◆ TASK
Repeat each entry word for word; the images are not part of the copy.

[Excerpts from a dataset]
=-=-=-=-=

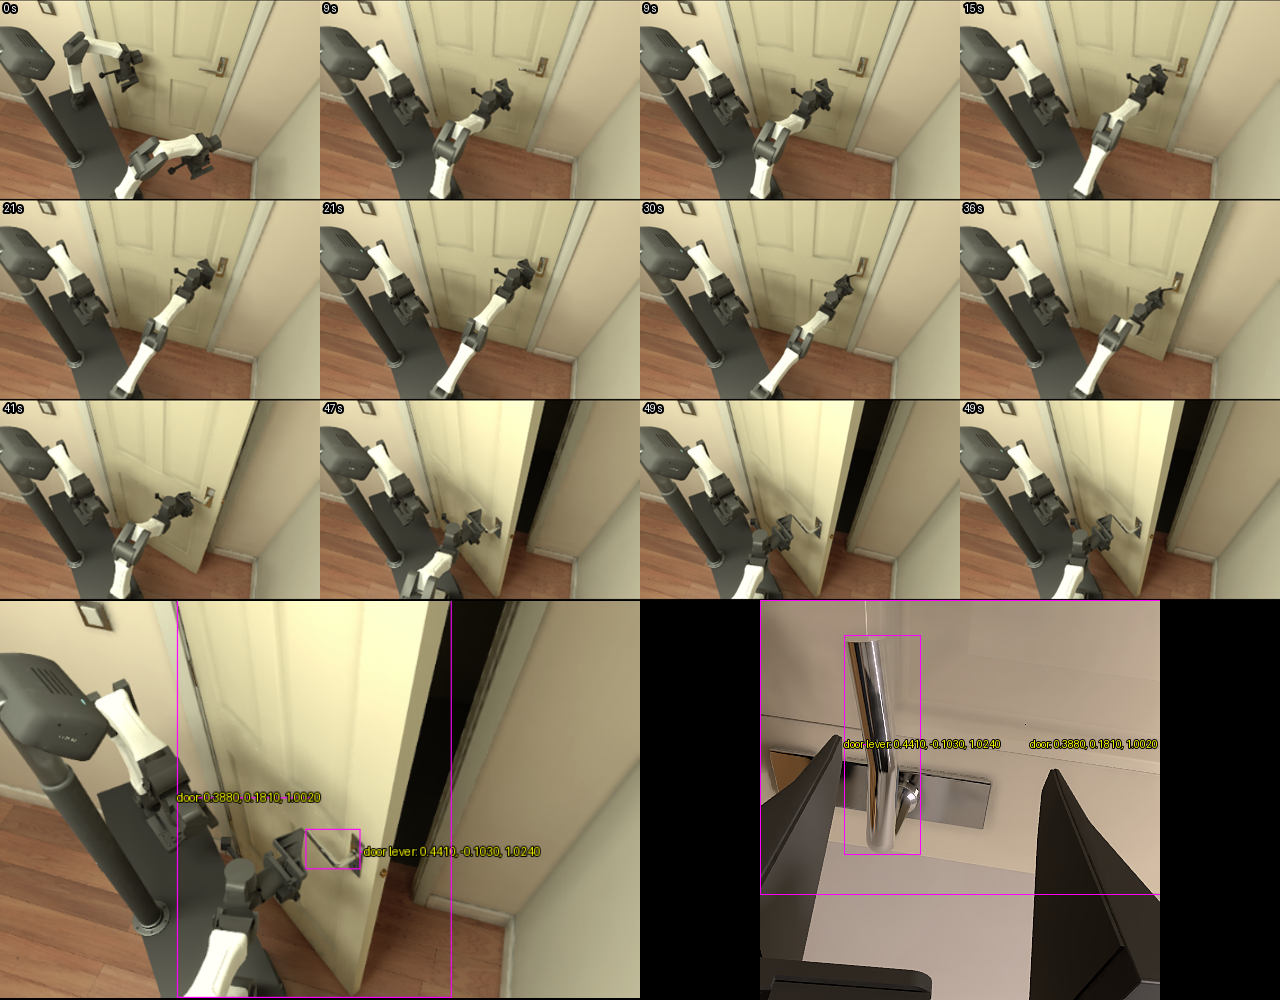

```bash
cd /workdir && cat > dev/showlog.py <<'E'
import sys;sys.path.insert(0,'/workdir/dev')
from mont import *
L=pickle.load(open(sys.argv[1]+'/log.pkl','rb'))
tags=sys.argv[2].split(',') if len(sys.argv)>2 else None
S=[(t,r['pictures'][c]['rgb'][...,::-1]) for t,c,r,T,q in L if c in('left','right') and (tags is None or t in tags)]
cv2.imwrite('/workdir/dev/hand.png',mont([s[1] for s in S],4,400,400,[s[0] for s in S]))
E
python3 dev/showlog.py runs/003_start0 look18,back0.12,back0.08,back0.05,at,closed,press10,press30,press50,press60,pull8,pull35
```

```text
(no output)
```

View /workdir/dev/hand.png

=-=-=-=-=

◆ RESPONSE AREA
```bash
cd /workdir && cat > dev/showlog.py <<'E'
import sys;sys.path.insert(0,'/workdir/dev')
from mont import *
L=pickle.load(open(sys.argv[1]+'/log.pkl','rb'))
tags=sys.argv[2].split(',') if len(sys.argv)>2 else None
S=[(t,r['pictures'][c]['rgb'][...,::-1]) for t,c,r,T,q in L if c in('left','right') and (tags is None or t in tags)]
cv2.imwrite('/workdir/dev/hand.png',mont([s[1] for s in S],4,400,400,[s[0] for s in S]))
E
python3 dev/showlog.py runs/003_start0 look18,back0.12,back0.08,back0.05,at,closed,press10,press30,press50,press60,pull8,pull35
```

```text
(no output)
```

View /workdir/dev/hand.png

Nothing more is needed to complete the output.